The rise of advanced artificial intelligence tools will act as “first-class fire accelerator” for anticompetitive behavior by Big Tech firms, Germany’s top antitrust official warned Wednesday.

The warning from Andreas Mundt, head of Germany’s Federal Cartel Office, comes as AI leaders such as Microsoft, Google and Nvidia face mounting scrutiny from watchdogs in the US and the European Union over concerns that they wield too much power over the market.

Powerful AI systems “will make all the problems only worse,” according to Mundt, who cited fears that users won’t be able to avoid Big Tech platforms in favor of alternative services.

“There’s a great danger that we’ll will get an even deeper concentration of digital markets and power increase at various levels, from chips to the front end” where users interact with tech platforms, Mundt said at his agency’s annual press conference, according to Bloomberg.

Germany’s antitrust chief Andreas Mundt warned that AI is a “first-class fire accelerator” for anticompetitive behavior by Big Tech firms. dpa/picture alliance via Getty Images

Mundt reportedly pointed during his remarks to Nvidia – a major supplier of chips used to train AI models that briefly became the world’s most valuable company last week.

However, he said Germany’s antitrust cops have yet to launch an AI-centric probe.

Germany has seven active competition investigations focused on tech firms, including one against Microsoft, which has poured $13 billion in ChatGPT maker OpenAI.

Mundt said his team is weighing Microsoft’s AI efforts as part of the pending probe.

Mundt’s remarks echoed similar comments from antitrust officials in the US and Europe in recent weeks.

In the US, the Justice Department is reportedly set to probe Nvidia and whether it has violated competition laws, while the Federal Trade Commission is taking aim at Microsoft and OpenAI.

Nvidia supplies the chips used to train AI models.
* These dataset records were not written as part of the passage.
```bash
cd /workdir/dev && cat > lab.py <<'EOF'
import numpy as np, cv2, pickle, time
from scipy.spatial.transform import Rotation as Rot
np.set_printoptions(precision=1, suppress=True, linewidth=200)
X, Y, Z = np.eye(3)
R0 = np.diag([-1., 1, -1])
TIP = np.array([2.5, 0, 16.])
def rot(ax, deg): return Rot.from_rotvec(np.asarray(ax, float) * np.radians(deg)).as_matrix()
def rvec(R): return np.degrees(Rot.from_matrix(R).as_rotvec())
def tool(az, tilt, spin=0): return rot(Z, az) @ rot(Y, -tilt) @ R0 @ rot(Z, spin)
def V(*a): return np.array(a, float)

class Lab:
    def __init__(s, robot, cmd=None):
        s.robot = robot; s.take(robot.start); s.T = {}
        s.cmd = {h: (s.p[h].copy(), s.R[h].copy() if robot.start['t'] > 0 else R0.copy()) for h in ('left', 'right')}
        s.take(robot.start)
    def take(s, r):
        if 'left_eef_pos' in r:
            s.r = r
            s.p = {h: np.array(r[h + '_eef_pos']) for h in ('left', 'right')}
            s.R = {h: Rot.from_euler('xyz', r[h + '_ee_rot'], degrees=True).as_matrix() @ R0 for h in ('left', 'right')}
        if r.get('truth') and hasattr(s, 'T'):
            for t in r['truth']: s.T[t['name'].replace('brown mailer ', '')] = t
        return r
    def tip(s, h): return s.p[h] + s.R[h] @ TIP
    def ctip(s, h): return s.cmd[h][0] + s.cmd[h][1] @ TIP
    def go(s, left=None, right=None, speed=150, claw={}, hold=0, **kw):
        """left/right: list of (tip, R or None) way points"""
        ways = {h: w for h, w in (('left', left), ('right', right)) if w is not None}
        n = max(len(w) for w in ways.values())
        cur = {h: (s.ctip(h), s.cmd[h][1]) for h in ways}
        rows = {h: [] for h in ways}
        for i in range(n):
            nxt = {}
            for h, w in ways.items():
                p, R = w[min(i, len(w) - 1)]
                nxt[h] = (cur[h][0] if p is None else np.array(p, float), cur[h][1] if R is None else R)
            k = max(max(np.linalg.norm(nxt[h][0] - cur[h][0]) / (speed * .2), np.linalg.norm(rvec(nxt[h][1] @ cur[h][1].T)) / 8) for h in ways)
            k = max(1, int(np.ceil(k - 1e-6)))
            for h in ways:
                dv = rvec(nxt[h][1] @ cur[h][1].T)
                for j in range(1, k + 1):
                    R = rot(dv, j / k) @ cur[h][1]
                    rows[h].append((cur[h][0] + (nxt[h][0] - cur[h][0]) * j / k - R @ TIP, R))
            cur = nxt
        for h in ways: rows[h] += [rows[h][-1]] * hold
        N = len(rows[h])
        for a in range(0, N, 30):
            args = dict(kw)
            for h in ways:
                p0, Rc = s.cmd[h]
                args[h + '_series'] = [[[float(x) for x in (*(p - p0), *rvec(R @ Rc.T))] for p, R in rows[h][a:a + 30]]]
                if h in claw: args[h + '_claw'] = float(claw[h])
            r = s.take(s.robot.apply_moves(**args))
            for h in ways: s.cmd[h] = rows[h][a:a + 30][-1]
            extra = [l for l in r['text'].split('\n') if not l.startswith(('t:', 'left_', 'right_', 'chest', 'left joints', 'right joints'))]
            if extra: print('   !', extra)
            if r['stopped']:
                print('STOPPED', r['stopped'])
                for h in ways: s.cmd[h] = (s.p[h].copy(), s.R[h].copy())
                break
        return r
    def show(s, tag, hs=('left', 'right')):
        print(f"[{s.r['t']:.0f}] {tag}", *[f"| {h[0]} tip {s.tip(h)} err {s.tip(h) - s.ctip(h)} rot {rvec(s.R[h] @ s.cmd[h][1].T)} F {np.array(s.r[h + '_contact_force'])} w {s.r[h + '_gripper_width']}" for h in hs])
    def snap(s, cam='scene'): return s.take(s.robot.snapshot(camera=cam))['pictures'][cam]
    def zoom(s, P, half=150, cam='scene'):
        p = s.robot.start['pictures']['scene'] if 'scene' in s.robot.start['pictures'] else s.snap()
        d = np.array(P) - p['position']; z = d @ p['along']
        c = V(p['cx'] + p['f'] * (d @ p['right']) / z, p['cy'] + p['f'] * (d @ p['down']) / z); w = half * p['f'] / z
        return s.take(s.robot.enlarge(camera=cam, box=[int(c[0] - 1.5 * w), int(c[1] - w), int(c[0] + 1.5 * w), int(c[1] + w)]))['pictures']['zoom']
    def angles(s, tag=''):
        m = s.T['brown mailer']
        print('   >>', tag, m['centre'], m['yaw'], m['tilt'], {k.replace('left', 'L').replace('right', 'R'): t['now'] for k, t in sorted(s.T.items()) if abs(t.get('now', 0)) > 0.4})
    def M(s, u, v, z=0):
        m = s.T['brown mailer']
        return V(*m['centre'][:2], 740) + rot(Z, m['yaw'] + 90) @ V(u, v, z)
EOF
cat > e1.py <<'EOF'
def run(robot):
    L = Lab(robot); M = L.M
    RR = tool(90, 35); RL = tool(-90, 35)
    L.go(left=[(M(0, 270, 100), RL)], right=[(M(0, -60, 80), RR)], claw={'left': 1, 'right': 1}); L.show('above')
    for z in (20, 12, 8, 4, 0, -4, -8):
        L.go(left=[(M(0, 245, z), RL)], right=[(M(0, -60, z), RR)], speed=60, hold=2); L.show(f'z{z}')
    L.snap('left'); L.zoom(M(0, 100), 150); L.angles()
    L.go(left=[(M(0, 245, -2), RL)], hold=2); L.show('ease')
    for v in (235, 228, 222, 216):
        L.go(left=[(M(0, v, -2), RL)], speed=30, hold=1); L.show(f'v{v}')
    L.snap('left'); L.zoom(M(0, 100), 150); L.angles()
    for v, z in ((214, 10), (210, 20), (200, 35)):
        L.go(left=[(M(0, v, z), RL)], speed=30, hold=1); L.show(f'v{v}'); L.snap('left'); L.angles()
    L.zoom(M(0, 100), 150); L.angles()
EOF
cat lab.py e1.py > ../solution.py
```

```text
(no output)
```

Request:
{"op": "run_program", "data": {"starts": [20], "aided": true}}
REUTERS

DOJ antitrust chief Jonathan Kanter recently told the Financial Times that his team was examining actively “monopoly choke points and the competitive landscape” in AI.

The DOJ currently has two major pending antitrust lawsuits targeting Google’s online search and digital advertising empires.

As The Post reported, news publishers have pushed the feds to crack down on Google after it rolled out an “AI Overviews” feature that demotes traditional search results in favor of AI-generated summaries.

Microsoft is a key investor in OpenAI. NurPhoto via Getty Images

Elsewhere, the European Union’s antitrust agency charged Apple and Microsoft in separate cases for alleged anticompetitive behavior.

Apple is accused of violating Europe’s sweeping Digital Markets Act through its App Store practices, including making it difficult for rival app developers to “steer” customers to cheaper offers outside its ecosystem.

The iPhone maker could face billions in fines.

Microsoft is accused of potentially violating the law by bundling its Teams software with office productivity apps such as Office 365 and Microsoft 365.